In a recent discussion we talked about idioms – a type of “language” that we all use without really thinking about it. Neither, therefore, do many of us consider the implications on individuals with autism or other developmental disabilities and delays. As I prepared for the discussion, I realized that I couldn’t think of any I had used “off the top!” Sure enough, as I snooped about online, I discovered I use quite a few. For example:

All ears                                                It takes two to tango

Blessing in disguise                          Method to the madness

Chomp at the bit                                Not playing with a full deck

Cry over spilt milk                             Off his rocker

Curiosity killed the cat                      Once in a blue moon

Devil’s advocate                                 Over the moon

Silver lining                                         Piece of cake

Hit the hay                                          Speak of the devil

Hit the nail on the head                    Take it with a grain of salt

My classmates also came up with a hefty array of phrases, many of which I hear or say myself (“I lost my marbles!” comes to mind. 🙂 )  In combination with meticulous observation of my own idiom usage (for the purposes of this assignment) I found that I say them with relative frequency in every day speech. . .as does just about everyone around me. The funny thing is that I actually had to look up examples – using idioms is so much a part of our language that I wasn’t even aware. This sentiment was, as it turns out, shared by my classmates…

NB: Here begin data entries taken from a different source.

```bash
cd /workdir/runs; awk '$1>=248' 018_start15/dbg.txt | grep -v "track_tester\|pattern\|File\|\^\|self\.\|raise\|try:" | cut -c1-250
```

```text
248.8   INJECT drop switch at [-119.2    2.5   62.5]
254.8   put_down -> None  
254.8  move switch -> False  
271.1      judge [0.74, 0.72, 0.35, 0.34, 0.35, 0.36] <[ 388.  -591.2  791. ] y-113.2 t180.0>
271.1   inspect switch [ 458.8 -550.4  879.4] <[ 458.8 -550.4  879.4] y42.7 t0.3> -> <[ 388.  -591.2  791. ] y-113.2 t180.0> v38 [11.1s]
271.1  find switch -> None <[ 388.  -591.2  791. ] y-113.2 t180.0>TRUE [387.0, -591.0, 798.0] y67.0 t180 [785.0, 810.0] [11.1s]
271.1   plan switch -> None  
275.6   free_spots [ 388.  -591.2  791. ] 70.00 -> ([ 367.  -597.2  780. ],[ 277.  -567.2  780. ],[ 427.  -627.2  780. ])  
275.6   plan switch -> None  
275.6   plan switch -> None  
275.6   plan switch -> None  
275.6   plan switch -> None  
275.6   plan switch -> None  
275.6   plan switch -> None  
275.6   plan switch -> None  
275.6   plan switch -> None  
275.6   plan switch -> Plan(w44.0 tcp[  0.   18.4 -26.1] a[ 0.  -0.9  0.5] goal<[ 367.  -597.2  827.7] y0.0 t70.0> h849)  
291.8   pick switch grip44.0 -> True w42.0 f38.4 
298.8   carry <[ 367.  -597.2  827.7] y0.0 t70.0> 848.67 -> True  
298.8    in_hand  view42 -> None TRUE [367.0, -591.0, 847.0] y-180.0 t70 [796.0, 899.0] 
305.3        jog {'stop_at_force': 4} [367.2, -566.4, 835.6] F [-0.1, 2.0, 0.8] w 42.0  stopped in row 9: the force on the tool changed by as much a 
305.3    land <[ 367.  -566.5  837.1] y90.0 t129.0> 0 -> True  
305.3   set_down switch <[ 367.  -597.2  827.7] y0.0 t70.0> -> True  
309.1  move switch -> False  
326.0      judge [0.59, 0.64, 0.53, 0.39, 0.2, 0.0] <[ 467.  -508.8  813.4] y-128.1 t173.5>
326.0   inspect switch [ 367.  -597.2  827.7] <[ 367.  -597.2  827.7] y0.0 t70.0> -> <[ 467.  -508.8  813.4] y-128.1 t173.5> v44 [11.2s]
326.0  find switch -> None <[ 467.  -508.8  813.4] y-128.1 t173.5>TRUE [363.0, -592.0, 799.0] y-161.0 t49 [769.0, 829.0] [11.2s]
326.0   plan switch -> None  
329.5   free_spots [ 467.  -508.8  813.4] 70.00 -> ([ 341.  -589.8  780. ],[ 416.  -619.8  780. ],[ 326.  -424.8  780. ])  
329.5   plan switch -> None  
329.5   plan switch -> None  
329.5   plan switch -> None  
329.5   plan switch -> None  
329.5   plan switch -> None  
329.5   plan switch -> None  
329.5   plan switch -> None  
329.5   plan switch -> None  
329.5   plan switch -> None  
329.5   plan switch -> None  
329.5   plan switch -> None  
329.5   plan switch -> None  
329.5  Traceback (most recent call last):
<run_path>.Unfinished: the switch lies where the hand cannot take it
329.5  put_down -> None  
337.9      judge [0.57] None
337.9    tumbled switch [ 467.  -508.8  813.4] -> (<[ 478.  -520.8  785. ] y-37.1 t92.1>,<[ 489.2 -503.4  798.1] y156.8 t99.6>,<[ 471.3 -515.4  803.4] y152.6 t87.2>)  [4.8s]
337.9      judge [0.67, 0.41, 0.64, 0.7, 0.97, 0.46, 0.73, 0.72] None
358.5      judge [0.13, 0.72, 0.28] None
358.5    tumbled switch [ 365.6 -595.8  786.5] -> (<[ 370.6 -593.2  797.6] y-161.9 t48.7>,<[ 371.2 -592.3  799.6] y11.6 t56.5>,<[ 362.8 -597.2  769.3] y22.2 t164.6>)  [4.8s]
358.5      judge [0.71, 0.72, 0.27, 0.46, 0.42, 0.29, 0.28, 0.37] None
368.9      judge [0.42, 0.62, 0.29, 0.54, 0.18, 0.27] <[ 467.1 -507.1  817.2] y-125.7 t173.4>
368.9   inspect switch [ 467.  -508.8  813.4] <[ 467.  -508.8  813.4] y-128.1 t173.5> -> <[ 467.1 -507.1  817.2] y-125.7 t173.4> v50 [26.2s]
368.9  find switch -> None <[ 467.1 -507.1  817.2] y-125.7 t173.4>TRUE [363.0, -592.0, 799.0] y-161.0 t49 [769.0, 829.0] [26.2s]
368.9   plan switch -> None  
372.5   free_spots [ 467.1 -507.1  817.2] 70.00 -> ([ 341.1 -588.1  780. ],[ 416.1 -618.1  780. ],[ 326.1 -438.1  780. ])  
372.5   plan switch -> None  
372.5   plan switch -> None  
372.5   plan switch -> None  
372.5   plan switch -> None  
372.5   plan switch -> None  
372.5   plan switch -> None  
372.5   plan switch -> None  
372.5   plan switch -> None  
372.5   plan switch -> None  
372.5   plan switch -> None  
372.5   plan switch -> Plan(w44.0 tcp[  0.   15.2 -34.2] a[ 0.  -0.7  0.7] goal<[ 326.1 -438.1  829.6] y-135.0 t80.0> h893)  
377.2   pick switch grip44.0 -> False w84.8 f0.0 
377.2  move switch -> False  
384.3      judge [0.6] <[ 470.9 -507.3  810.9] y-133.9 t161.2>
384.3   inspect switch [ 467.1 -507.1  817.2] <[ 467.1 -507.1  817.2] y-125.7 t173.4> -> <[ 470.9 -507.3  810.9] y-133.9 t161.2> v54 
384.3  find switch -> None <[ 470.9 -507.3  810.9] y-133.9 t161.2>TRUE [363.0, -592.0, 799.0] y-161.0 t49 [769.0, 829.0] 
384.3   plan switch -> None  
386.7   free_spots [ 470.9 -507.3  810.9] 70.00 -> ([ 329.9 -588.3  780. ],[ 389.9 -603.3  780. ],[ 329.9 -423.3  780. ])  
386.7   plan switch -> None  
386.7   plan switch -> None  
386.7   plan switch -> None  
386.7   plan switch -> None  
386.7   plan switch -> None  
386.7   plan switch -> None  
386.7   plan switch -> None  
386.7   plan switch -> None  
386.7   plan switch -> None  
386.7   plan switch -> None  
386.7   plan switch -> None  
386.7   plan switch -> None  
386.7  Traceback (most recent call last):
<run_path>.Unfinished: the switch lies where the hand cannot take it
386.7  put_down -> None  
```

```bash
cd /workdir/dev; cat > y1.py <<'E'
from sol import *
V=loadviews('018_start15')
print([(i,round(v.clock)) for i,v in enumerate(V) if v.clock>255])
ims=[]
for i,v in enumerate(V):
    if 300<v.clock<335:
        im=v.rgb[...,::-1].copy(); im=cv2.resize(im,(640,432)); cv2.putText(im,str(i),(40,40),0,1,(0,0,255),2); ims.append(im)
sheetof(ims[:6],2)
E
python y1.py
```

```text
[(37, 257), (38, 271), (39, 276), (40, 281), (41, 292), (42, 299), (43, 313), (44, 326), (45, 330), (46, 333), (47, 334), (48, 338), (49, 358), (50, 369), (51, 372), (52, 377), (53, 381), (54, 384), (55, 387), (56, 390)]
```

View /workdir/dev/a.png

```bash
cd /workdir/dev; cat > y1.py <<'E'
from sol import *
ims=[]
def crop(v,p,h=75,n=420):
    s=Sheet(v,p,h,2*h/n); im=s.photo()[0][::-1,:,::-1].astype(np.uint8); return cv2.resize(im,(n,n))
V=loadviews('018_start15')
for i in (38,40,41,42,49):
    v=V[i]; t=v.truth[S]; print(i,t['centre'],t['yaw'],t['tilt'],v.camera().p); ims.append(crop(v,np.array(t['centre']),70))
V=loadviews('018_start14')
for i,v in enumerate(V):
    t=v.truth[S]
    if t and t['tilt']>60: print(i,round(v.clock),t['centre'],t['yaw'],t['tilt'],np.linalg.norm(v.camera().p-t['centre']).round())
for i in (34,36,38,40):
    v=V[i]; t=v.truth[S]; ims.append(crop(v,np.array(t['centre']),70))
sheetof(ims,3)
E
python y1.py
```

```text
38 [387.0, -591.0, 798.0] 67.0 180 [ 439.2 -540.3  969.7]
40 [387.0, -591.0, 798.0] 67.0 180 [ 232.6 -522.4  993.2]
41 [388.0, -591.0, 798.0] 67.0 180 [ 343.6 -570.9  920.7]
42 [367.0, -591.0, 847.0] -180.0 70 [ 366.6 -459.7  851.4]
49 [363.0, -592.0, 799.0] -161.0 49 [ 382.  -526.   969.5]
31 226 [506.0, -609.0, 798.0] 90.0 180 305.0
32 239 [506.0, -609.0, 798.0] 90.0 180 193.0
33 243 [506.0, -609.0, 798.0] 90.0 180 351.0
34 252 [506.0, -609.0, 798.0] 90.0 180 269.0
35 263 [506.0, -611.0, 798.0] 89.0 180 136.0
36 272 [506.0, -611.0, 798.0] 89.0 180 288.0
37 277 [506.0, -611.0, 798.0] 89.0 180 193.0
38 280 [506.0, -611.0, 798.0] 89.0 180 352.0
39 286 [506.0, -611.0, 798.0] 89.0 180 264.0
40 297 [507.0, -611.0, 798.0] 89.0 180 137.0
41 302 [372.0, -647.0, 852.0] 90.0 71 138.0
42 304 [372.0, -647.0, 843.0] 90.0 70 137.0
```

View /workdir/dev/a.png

Having learned throughout my course that individuals with ASD often take language literally – truly at its face value – I am now far more attentive to my verbal language when communicating with them. Paired with deficits in social skillsets (such as joint attention, inability to read body language, verbal tone, cues and so forth), the literal translation of idioms could pose a substantial challenge during interaction. Our course has touched on the multitude of challenges that children with ASD face in the realm of communication (which includes a lot more than just “verbal language.”) The point has also been made that it isn’t always obvious to an outsider that someone with ASD won’t understand conversation, as some have a large (and impressive!) vocabularies.

I recall once saying (prior to my class, in a volunteer capacity) “you could be a pro!” to a child with ASD kicking a soccer ball. He asked what I meant and I realized that I didn’t say “professional soccer player,” which is what I needed to express in order for him to understand my meaning. While not an idiom per se, the language was not complete – an abbreviation I took for granted was not clear to him. This experience was eye-opening and I realized I needed to up my awareness when conversing with an individual with ASD. It is not at all a matter of intelligence – I find many to be incredibly bright…and they are! – more that I need to recognize the common trait of taking words exactly as spoken. I myself have a tendency to read into what I hear, sometimes taking comments as literal and serious.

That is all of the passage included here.